Digital gold differs from fixed deposits (FDs) in terms of use for investment objectives. It also serves well for capital appreciation since it may give higher returns while acting as an inflation hedge. Nonetheless, market exposure accompanies such risk; thus, there are no guaranteed returns here. Contrarily, FDs provide stable returns with minimal risk; therefore, they are best suited to conservative investors looking to preserve capital. Every investor has their preference depending on how much risk he/she is willing to take and the financial goals set.

Is gold ETF better than FD?

Gold ETFs generate higher returns while serving as bullion instruments in case of inflation due to their direct relationship with the price of gold. Furthermore, ETFs provide liquidity since they are traded freely on stock markets. Contrarily, FDs are among those types that assure profitability and are suitable for people who don’t take significant risks when investing their resources.

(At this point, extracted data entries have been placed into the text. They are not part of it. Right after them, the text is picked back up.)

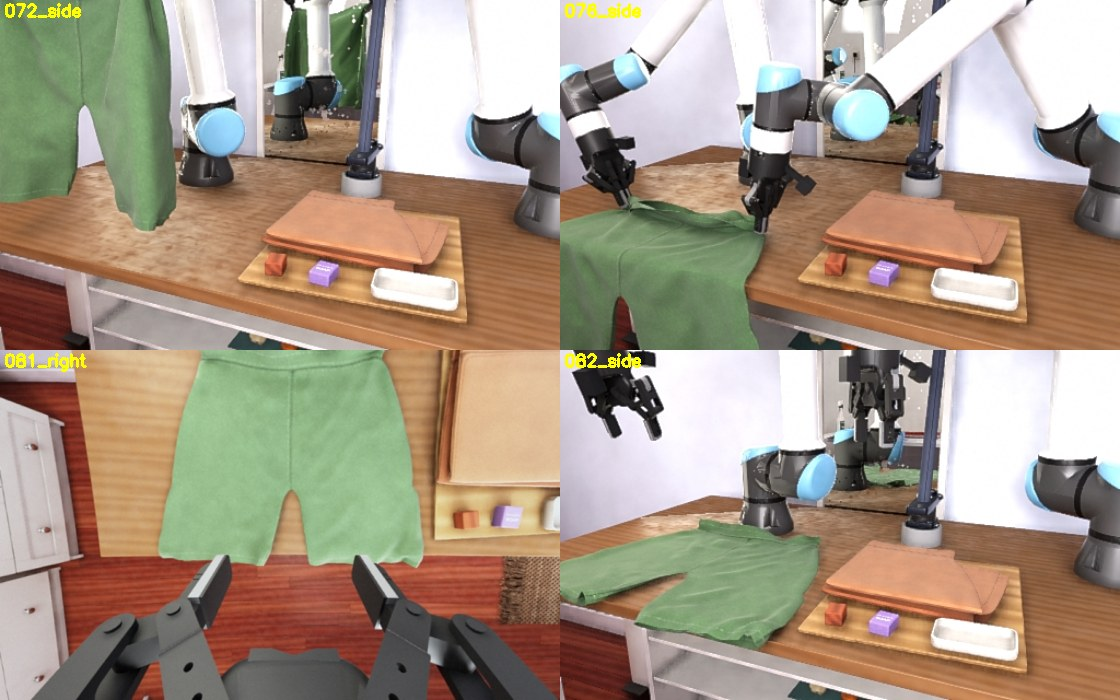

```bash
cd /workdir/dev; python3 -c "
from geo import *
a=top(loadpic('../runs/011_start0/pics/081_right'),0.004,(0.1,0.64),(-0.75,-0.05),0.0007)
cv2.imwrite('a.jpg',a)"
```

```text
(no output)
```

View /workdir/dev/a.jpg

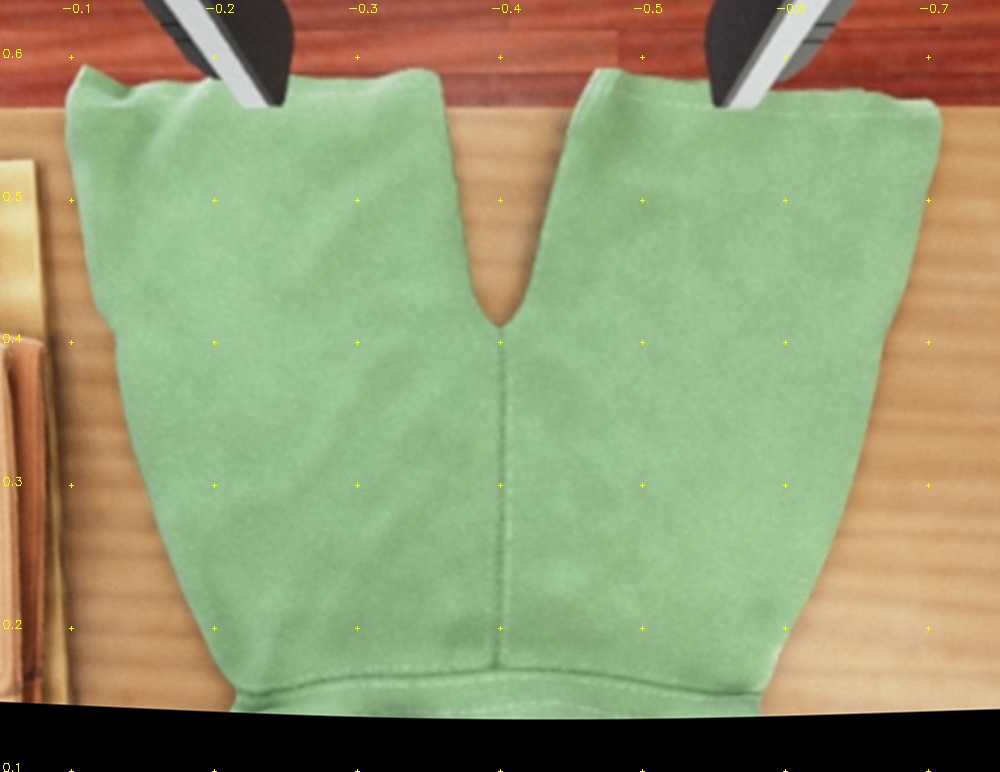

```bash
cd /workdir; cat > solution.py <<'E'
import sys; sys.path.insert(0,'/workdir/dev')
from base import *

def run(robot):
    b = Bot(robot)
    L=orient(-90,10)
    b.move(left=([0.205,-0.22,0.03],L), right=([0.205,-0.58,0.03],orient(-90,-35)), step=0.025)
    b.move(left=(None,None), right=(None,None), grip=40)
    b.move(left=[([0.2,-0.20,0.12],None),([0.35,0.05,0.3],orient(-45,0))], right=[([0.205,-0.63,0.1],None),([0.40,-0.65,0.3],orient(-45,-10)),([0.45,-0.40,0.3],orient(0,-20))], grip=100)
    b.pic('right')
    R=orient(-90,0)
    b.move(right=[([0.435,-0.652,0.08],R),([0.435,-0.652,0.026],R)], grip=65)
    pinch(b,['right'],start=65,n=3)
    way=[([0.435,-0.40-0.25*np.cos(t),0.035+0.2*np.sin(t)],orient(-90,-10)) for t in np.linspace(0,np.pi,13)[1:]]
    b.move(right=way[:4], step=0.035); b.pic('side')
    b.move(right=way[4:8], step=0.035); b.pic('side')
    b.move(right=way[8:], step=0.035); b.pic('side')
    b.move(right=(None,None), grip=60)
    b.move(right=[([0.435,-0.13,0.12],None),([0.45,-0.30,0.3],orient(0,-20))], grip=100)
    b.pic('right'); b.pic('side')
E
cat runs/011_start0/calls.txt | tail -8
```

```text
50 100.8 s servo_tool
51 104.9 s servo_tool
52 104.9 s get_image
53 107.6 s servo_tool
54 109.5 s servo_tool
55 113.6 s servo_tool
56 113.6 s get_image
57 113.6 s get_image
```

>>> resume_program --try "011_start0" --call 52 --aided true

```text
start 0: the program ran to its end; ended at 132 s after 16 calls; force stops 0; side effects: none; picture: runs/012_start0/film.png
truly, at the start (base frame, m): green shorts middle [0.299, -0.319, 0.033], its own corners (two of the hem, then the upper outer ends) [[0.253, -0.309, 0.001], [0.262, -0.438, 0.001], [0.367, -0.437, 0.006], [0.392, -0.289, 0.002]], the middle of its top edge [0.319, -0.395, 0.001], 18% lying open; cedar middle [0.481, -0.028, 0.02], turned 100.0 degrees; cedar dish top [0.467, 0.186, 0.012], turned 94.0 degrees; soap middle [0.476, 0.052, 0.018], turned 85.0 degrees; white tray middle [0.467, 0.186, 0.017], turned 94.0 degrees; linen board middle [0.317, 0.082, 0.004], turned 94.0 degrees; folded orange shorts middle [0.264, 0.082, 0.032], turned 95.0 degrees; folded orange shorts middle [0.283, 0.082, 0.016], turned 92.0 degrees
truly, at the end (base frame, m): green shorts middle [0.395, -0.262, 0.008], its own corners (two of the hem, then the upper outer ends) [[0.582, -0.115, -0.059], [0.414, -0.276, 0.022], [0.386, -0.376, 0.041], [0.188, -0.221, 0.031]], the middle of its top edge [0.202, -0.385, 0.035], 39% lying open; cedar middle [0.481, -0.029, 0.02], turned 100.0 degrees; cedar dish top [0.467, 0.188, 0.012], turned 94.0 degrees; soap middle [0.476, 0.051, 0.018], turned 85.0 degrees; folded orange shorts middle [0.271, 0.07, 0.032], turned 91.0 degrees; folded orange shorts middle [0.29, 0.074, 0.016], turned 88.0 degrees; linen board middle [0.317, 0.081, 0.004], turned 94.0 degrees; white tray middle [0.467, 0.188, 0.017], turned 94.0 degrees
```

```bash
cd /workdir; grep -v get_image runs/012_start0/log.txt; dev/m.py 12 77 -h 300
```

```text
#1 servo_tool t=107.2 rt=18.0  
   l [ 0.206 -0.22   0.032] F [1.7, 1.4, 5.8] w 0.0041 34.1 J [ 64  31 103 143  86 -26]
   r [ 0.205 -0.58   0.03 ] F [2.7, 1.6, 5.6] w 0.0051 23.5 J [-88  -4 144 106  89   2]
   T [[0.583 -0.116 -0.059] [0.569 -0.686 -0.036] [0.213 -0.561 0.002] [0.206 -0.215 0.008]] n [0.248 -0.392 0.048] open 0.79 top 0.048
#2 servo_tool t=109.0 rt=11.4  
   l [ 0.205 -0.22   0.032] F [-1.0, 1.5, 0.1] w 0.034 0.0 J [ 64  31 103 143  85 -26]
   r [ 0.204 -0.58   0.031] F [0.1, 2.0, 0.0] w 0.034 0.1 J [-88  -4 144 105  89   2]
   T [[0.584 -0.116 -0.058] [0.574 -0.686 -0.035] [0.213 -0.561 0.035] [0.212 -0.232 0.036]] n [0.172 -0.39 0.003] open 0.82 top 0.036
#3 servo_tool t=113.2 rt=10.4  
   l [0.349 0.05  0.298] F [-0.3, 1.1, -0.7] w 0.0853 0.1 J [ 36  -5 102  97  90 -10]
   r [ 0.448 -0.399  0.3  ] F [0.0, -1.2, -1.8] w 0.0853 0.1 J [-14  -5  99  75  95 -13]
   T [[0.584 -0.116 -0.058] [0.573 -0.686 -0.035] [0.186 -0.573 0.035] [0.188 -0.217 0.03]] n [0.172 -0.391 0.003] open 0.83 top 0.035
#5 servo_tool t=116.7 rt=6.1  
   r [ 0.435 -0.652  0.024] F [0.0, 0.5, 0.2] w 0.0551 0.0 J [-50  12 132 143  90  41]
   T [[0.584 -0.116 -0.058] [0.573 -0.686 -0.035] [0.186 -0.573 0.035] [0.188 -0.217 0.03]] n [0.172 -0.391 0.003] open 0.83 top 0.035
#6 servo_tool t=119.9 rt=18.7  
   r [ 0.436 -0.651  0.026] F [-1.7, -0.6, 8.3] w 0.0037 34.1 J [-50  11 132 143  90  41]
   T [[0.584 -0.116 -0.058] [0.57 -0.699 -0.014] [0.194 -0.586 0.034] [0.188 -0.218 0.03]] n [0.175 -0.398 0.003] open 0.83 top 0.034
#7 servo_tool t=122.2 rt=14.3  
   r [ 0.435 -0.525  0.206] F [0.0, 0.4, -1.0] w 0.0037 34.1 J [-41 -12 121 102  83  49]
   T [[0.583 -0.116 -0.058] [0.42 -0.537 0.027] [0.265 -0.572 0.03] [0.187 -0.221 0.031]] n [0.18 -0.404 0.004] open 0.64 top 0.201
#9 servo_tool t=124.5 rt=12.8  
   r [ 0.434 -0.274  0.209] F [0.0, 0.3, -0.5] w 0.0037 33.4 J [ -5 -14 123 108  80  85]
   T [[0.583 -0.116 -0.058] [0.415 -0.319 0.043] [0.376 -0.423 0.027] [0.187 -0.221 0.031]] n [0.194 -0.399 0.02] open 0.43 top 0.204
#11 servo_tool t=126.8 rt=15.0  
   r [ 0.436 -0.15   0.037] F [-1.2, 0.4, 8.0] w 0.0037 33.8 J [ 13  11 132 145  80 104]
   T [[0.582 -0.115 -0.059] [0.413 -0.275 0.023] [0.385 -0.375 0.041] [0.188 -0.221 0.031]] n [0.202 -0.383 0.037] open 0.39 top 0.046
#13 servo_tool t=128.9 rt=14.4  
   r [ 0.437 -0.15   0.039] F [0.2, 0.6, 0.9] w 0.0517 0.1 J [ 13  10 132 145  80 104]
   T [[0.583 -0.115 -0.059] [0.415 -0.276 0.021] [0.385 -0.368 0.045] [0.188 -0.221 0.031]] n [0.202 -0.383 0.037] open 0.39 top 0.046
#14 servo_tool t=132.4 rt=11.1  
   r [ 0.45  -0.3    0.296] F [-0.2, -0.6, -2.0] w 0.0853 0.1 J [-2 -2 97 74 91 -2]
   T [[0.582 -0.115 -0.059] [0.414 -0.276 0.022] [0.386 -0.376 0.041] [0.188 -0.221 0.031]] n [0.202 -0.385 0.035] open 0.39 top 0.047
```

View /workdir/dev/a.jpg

It all depends on how much risk you can tolerate, along with your objectives about where you want your money to go.

Can I convert digital gold to physical gold?

Yes, you can generally change digital gold into physical gold through some platforms or services. Many providers of digital gold offer the possibility of converting your digital holdings into physical gold bars or coins. Usually, this occurs after making an order on the platform, paying any applicable making charges or fees and arranging for delivery/pickup of the physical form. Always go through the terms and conditions of your digital gold provider to know the specific conversion procedures and costs involved.